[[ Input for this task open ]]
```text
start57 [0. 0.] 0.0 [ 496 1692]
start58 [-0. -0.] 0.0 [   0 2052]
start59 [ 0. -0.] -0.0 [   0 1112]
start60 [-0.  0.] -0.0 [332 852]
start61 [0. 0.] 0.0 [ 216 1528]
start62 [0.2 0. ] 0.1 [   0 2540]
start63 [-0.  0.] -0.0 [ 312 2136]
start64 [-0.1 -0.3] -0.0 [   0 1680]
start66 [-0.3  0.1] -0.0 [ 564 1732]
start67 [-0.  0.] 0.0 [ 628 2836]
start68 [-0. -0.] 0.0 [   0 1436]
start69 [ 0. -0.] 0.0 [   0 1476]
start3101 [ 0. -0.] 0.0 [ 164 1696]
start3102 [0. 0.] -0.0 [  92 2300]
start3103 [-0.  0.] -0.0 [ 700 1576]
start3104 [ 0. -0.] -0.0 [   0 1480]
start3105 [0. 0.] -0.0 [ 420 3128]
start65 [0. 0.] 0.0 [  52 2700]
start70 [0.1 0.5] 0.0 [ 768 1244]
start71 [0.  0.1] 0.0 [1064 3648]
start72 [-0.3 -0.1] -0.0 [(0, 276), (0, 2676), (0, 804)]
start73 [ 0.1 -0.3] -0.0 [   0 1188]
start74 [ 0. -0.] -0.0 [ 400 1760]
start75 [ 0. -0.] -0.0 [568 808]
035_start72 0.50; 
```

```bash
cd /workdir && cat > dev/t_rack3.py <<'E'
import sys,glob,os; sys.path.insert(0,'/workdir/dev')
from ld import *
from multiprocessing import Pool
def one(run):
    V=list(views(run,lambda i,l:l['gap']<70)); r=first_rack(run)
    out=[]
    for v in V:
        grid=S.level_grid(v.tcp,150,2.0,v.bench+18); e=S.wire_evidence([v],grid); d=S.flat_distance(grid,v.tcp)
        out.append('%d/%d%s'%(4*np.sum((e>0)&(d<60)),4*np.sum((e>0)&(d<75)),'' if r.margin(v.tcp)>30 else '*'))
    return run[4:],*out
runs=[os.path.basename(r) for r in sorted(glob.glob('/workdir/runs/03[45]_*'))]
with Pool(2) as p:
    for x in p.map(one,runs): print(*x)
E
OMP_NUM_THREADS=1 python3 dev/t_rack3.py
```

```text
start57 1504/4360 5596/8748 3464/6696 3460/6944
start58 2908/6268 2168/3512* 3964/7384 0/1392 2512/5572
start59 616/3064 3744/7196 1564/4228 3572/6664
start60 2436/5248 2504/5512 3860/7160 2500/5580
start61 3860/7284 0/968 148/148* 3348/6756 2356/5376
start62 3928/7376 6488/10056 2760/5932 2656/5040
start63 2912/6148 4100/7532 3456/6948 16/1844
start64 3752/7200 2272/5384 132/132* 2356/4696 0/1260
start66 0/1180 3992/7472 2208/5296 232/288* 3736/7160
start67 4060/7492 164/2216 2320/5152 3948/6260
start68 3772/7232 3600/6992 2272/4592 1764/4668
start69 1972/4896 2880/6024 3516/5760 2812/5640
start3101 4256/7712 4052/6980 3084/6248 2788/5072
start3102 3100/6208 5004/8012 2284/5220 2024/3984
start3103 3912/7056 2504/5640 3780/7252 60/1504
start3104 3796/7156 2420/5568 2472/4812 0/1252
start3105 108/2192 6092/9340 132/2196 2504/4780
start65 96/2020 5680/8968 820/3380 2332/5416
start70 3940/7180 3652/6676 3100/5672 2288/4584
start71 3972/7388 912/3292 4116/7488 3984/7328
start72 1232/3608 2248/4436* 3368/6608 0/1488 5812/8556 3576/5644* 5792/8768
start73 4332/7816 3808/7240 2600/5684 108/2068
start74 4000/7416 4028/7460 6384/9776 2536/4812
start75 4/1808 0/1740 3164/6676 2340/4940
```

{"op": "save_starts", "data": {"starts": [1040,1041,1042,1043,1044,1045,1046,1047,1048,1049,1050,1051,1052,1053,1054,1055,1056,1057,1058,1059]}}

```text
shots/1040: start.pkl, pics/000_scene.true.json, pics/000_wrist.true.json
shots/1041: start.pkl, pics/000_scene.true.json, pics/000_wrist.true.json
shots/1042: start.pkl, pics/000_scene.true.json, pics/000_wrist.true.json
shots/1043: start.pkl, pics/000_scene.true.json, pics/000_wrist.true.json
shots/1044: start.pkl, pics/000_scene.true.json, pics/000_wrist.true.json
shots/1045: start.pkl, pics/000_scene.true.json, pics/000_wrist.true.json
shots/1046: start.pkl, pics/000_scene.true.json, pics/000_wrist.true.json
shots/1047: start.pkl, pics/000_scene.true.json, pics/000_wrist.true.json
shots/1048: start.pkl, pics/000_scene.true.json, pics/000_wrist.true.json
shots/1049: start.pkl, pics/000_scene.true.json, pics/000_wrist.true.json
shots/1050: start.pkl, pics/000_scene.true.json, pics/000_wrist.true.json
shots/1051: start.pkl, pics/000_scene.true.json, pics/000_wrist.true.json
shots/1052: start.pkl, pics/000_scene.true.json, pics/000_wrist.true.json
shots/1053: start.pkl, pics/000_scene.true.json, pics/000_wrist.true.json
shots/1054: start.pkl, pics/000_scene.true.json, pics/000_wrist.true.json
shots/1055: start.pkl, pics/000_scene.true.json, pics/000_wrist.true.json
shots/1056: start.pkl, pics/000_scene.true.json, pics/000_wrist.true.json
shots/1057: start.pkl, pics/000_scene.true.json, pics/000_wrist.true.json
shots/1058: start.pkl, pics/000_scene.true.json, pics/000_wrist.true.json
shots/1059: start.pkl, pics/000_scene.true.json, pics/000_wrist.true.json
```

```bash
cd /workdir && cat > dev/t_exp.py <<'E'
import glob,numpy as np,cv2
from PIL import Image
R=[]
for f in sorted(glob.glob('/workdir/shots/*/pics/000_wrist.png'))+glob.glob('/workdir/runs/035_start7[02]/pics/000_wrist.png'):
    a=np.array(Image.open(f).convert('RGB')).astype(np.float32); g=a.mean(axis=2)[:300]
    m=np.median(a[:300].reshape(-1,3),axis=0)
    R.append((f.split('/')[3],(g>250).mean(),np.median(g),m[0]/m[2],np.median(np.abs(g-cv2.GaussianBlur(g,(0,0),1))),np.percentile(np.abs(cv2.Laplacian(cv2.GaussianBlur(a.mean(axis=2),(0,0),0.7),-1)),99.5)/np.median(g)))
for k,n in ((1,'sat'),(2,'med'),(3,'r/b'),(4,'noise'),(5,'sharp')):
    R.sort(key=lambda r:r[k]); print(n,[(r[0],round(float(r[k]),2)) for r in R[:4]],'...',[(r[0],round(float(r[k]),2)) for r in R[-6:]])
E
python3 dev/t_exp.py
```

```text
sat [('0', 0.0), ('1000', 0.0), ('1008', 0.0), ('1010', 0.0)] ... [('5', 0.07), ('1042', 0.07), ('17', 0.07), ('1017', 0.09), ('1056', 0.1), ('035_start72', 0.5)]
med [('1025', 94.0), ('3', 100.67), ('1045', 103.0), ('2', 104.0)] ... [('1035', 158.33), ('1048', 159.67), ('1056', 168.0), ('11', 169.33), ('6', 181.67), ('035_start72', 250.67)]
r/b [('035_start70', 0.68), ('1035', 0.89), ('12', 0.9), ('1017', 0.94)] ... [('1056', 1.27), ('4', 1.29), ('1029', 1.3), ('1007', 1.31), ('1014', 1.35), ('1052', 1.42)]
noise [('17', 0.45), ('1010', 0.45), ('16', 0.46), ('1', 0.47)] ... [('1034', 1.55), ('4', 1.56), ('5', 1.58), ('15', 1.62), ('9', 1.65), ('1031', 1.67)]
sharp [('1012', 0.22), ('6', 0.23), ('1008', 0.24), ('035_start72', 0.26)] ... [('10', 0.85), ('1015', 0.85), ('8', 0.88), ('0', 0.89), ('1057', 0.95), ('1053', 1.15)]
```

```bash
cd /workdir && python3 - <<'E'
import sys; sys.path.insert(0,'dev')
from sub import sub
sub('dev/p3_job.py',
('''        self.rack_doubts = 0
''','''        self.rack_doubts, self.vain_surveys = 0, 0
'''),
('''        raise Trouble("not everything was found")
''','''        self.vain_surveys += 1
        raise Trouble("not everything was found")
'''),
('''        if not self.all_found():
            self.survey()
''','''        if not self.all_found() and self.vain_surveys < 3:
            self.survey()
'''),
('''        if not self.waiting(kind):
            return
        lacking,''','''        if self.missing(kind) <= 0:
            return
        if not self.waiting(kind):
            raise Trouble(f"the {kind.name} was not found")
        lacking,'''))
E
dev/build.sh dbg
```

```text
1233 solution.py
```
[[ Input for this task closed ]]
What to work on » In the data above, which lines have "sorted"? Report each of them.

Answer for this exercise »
runs=[os.path.basename(r) for r in sorted(glob.glob('/workdir/runs/03[45]_*'))]
for f in sorted(glob.glob('/workdir/shots/*/pics/000_wrist.png'))+glob.glob('/workdir/runs/035_start7[02]/pics/000_wrist.png'):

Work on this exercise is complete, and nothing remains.